Pastoor Van Houtem (1788-1831) is hier weergegeven in zijn functie als pastoor, waarschijnlijk met een bijbel in zijn hand. Opvallend aan het portret vind ik de goed getroffen vastberaden blik in zijn ogen. Hij kijkt je werkelijk aan. In 1821 kwam hij naar De Hoop. Hij trof de kerk en pastorie in zeer vervallen staat aan en bovendien met grote schulden bezwaard. Hij nam een aantal maatregelen om de financiële situatie te verbeteren, waaronder het aanleggen van een kerkhof op zijn eigen tuingrond dat in 1827 gereed was. Hij slaagde erin de schulden bijna geheel te saneren en de meest noodzakelijke reparaties uit te laten voeren. In 1827 was het kerkbestuur ook in staat voor 110 gulden een door P. Hemony in 1676 gegoten klok aan te schaffen om op de pastorie te plaatsen. Mogelijk is voor het portret door de parochianen in 1828 geld ingezameld om uit dankbaarheid het portret te bestellen bij Otto de Boer. Met betrekking tot het portret zijn er namelijk geen uitgaven bekend.
De pastorie lag gedeeltelijk voor De Hoop en er annex.
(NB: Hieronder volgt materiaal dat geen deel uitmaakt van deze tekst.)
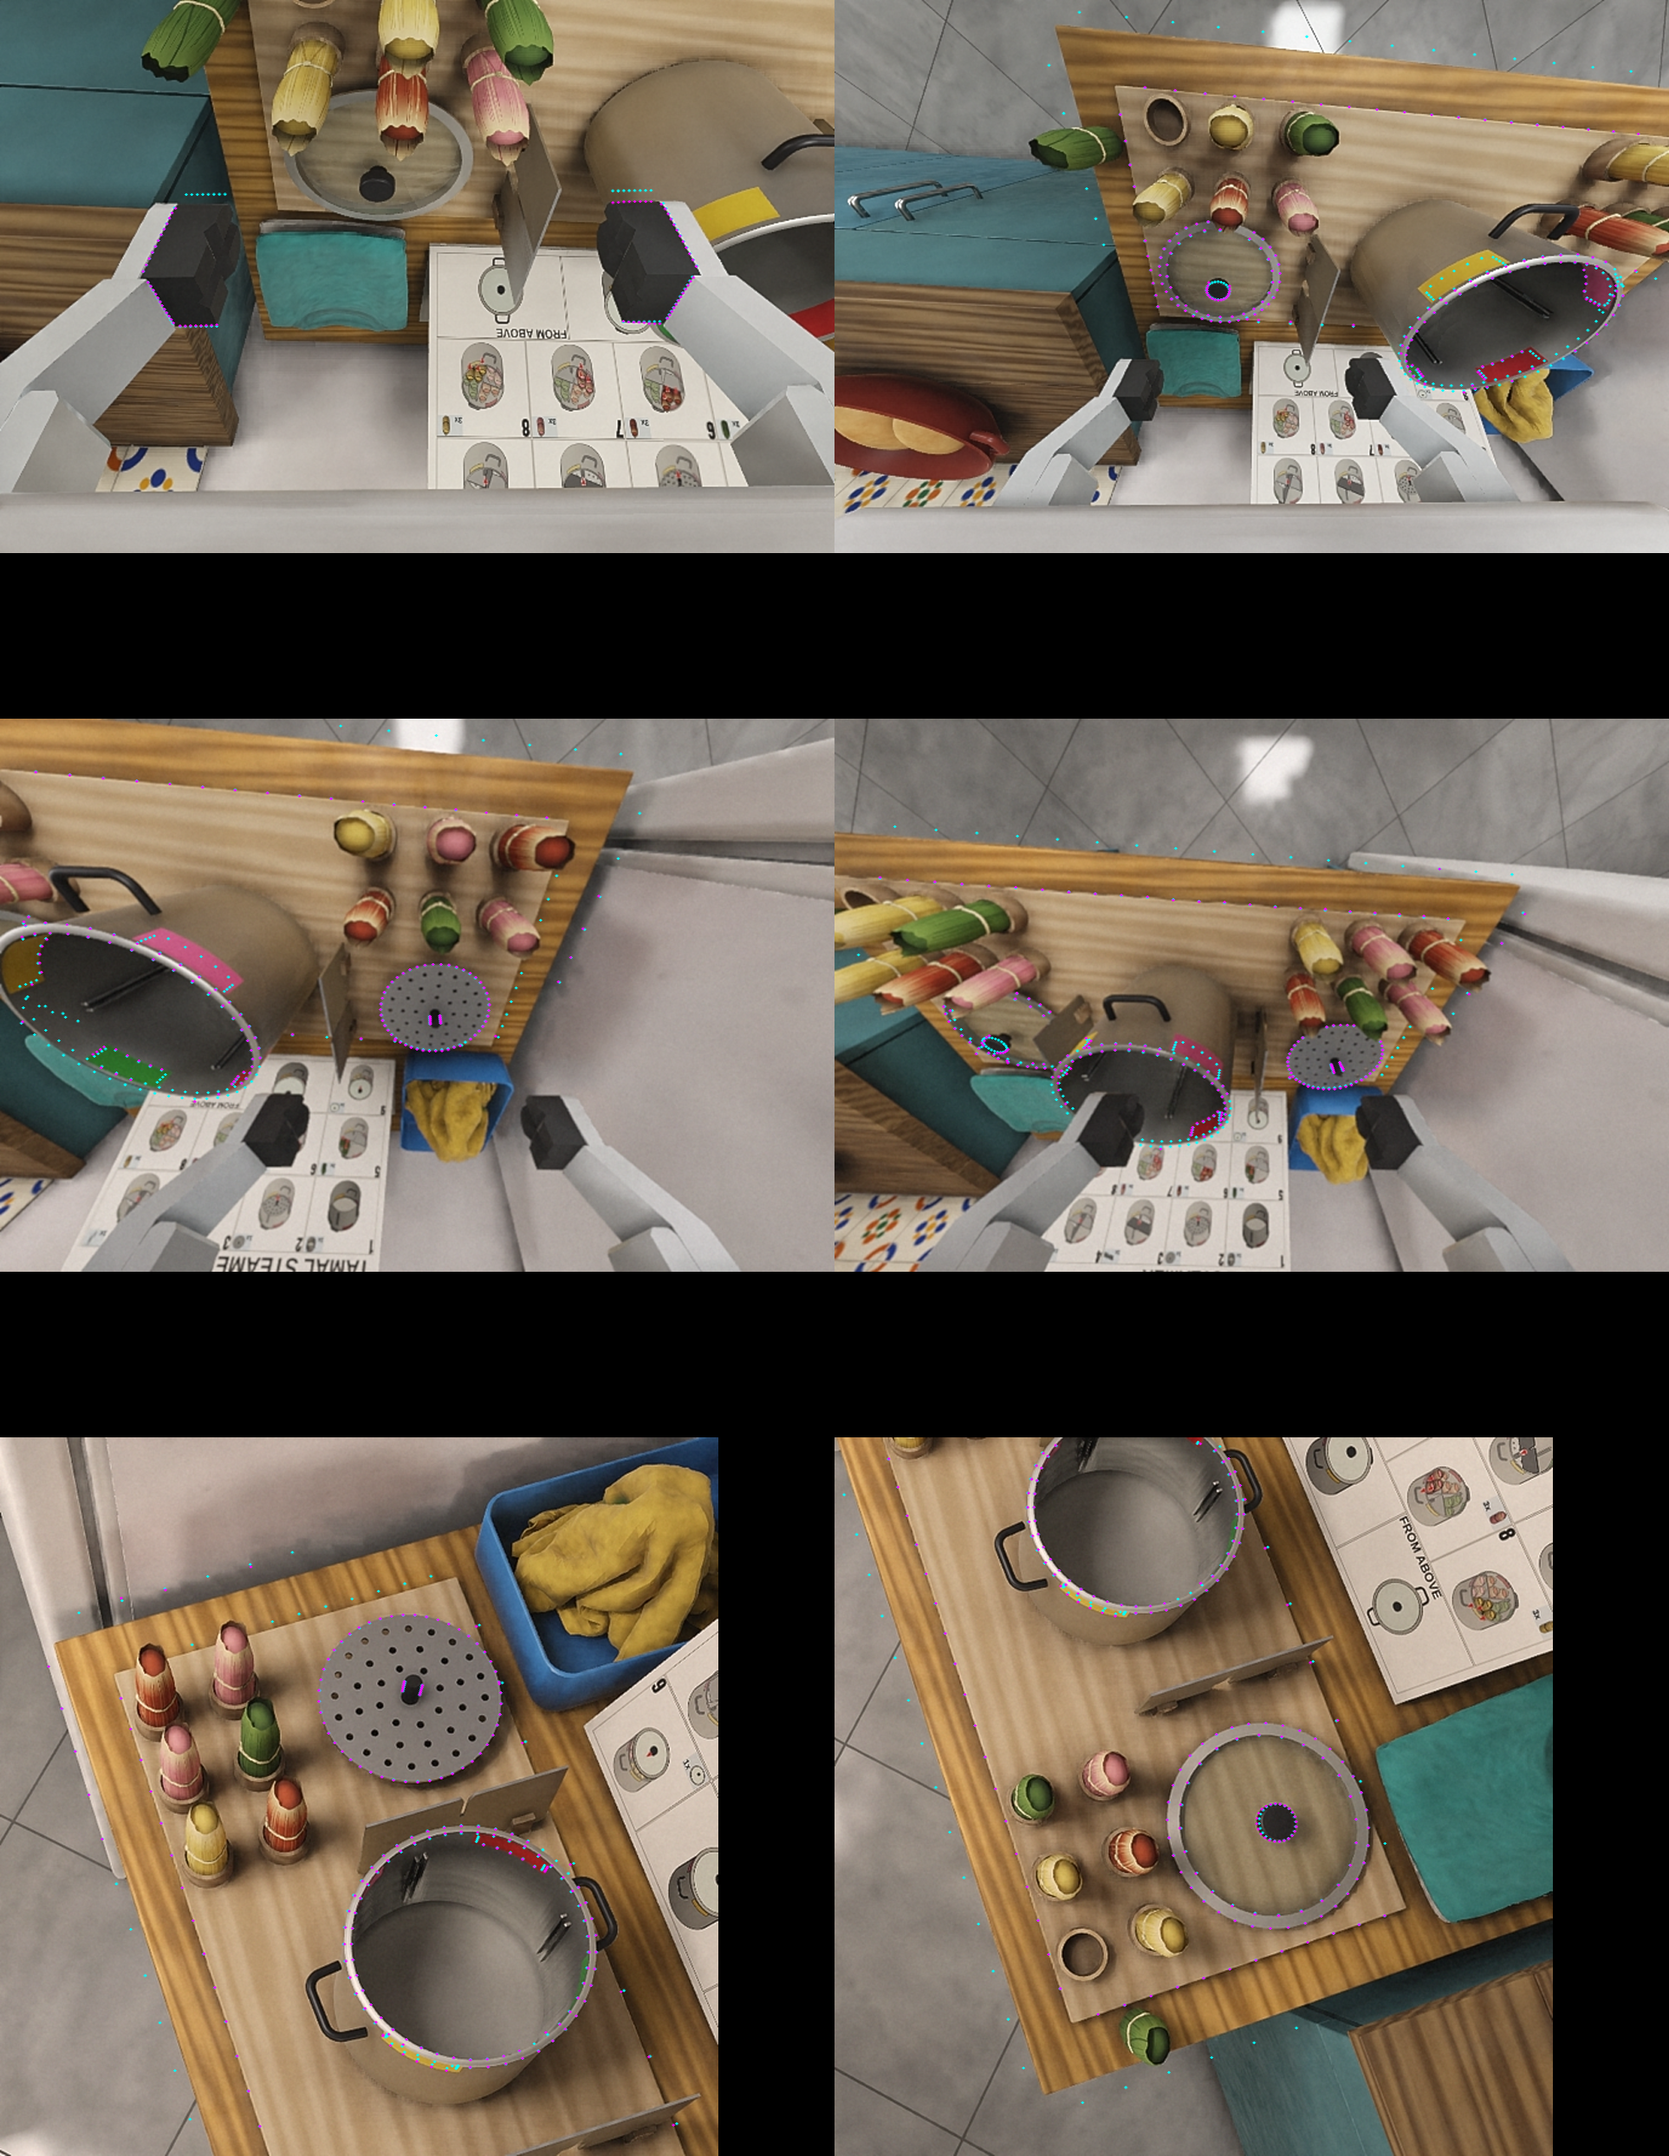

De huidige pastorie is voor een deel op de grond van de oude gebouwd. (zie afb. 2)
In 1795 wordt De Hoop door Van Ollefen in zijn Nederlandsche stad en dorpsbeschrijvinge als ‘een schoon gebouw, welks wederga zeker zelden op het platte land gevonden wordt; daar bij staat een huis voor de Pastoor, met een groote tuin, alles aan de fraaiheid der kerk beantwoordende.
Circa 1805 wordt De Hoop afgebeeld in De Bloei van de RC kerk te Amsterdam. Het is mij niet geheel duidelijk of de pastorie hierbij ook is weergegeven. (zie afb. 3)
In de oude pastorie was in ieder geval een Pieterskamer, zogenoemd naar het schilderij ‘De bevrijding van de H. Petrus uit zijn banden’ dat in die ruimte, waarschijnlijk boven het haardvuur, hing. In deze kamer stierf pastoor Van Houtem plotseling aan een bloedspuwing op 42-jarige leeftijd.
Verder was er een zaal in de oude pastorie. Deze wordt door pastoor Vermeulen (1833-1908) vermeld in 1873: ‘Het schoon portret van deze ijverige pastoor dat nog tegenwoordig in de zaal der pastorie hangt’.
De pastorie was wel vochtig en slecht ingedeeld. Het woonhuis van de pastoor was ook te klein en dus werd er aan de westzijde een loods met afdak aangebouwd. Vlak na de kerst in 1823 werd er ingebroken in De Hoop: uit de loods hadden de dieven een handbijl gepakt en, samen met een de pastoor onbekende ijzeren duim, de buitendeur van de kerk geforceerd en het glas erboven kapot gemaakt. De deur van het gesloten voorportaal was ook opengebroken. Gestolen werden twee zilveren kronen welke geplaatst waren geweest op de hoofden van een Mariabeeld en een van de Christusbeeldjes. Hiervoor hadden de dieven een ladder uit de loods gehaald. Verder werd een armbos, die vastgeschroefd zat aan de binnenzijde van het kerkportaal, afgebroken. Deze werd teruggevonden in een sloot achter de tuin van Van Houtem.
Voor de bouw van de huidige pastorie in 1882 werd de oude pastorie deels afgebroken en deels verbouwd tot voorhuis van De Hoop.